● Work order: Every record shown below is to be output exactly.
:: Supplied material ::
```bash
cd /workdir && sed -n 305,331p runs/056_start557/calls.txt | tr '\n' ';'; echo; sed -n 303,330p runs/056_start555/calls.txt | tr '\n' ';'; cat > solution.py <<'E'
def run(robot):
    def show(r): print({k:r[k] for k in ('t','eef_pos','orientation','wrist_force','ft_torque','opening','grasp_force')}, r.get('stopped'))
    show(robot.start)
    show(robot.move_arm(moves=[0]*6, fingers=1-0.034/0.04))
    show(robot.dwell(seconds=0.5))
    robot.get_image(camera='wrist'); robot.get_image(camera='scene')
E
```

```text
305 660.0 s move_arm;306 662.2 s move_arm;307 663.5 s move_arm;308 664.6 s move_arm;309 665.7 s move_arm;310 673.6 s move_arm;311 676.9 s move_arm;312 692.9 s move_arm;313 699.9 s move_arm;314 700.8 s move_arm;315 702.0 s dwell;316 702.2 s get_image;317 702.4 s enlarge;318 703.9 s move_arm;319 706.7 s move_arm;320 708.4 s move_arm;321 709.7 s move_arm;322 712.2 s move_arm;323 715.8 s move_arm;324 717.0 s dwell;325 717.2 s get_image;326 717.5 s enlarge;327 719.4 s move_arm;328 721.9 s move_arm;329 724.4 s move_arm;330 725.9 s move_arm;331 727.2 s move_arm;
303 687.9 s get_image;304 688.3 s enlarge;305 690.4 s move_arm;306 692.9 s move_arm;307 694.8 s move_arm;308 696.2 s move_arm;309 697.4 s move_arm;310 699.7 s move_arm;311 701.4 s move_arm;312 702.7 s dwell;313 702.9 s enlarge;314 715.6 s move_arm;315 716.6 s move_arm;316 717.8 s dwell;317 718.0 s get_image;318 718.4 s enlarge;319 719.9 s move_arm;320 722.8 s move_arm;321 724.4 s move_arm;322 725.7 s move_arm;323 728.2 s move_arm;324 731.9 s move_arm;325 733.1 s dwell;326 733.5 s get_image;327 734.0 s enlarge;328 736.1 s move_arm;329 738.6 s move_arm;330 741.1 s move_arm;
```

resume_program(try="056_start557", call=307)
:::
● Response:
```bash
cd /workdir && sed -n 305,331p runs/056_start557/calls.txt | tr '\n' ';'; echo; sed -n 303,330p runs/056_start555/calls.txt | tr '\n' ';'; cat > solution.py <<'E'
def run(robot):
    def show(r): print({k:r[k] for k in ('t','eef_pos','orientation','wrist_force','ft_torque','opening','grasp_force')}, r.get('stopped'))
    show(robot.start)
    show(robot.move_arm(moves=[0]*6, fingers=1-0.034/0.04))
    show(robot.dwell(seconds=0.5))
    robot.get_image(camera='wrist'); robot.get_image(camera='scene')
E
```

```text
305 660.0 s move_arm;306 662.2 s move_arm;307 663.5 s move_arm;308 664.6 s move_arm;309 665.7 s move_arm;310 673.6 s move_arm;311 676.9 s move_arm;312 692.9 s move_arm;313 699.9 s move_arm;314 700.8 s move_arm;315 702.0 s dwell;316 702.2 s get_image;317 702.4 s enlarge;318 703.9 s move_arm;319 706.7 s move_arm;320 708.4 s move_arm;321 709.7 s move_arm;322 712.2 s move_arm;323 715.8 s move_arm;324 717.0 s dwell;325 717.2 s get_image;326 717.5 s enlarge;327 719.4 s move_arm;328 721.9 s move_arm;329 724.4 s move_arm;330 725.9 s move_arm;331 727.2 s move_arm;
303 687.9 s get_image;304 688.3 s enlarge;305 690.4 s move_arm;306 692.9 s move_arm;307 694.8 s move_arm;308 696.2 s move_arm;309 697.4 s move_arm;310 699.7 s move_arm;311 701.4 s move_arm;312 702.7 s dwell;313 702.9 s enlarge;314 715.6 s move_arm;315 716.6 s move_arm;316 717.8 s dwell;317 718.0 s get_image;318 718.4 s enlarge;319 719.9 s move_arm;320 722.8 s move_arm;321 724.4 s move_arm;322 725.7 s move_arm;323 728.2 s move_arm;324 731.9 s move_arm;325 733.1 s dwell;326 733.5 s get_image;327 734.0 s enlarge;328 736.1 s move_arm;329 738.6 s move_arm;330 741.1 s move_arm;
```

resume_program(try="056_start557", call=307)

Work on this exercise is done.